Be that as it may, when I noticed that things were not going to work as I had hoped (the drive was now  seen as F: and the entire system had been tested rather than just the F: (I had removed the e:, and the x: drives before I started the scan, but put them back on to do some other work after it had finished and was sitting there saying it was done) and then noticed that the list of files included c: drive files and there were 9 drives), so I disconnected the other drives that I could - the x, the e:, leaving only the c: and the now f: and plugged in a 3 T usb 3 drive to attempt to transfer the files to it. The program allowed me to select the drive g: and when I told it to transfer all the files onto it, it sat there for several hours looking at me - so I told it to cancel. It just sat there - so I disconnected the new drive (unplugged the usb) that I had canceled the operation on (it had the no data on it that wasn't already there). The F: drive was direct connect on an esata port.
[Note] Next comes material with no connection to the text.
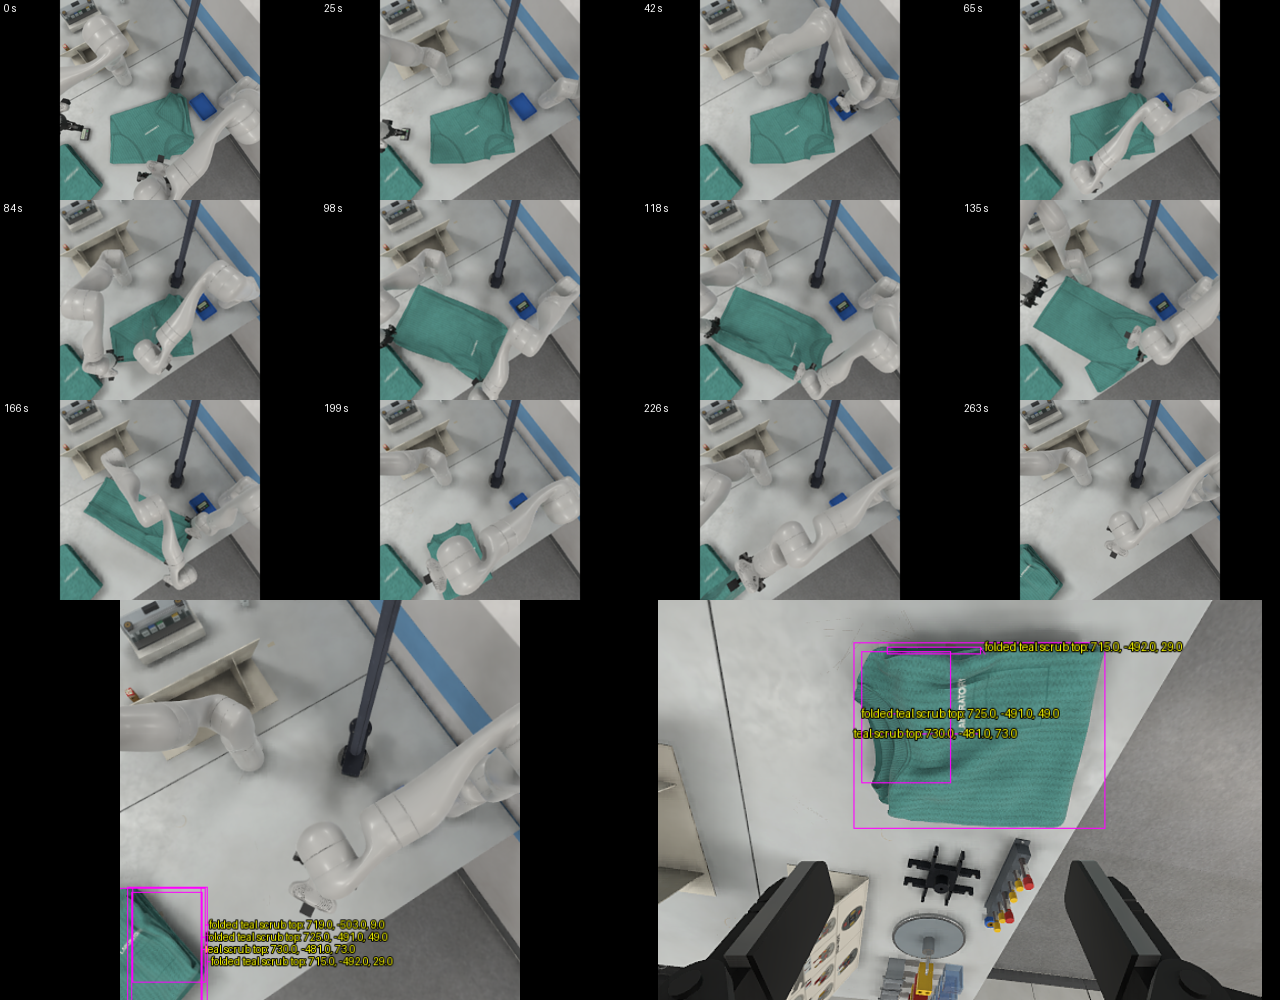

The G: drive was on a usb 3 hub which uses the output of the pcmcia ( forget the new name for that) card to run usb 3.0 and takes power from another usb port to power the whole thing.

I have a Dell Studio 1797 with 1T ssd hybrid drive for c: The system has about 6 Gig of memory and is I5 dual core 2.4 speed - it's pretty fast anyway. So when all of that happened I was a little surprised when the Recuva program closed itself down. No warning, no message - just gone. I have been around these pcs since 1980 (yes, I was a developer) and I have seen a lot of strange things so I recognized what happened was the software being dumped for bad actions. I understand that it provides an ini file capability, but that is probably special set up.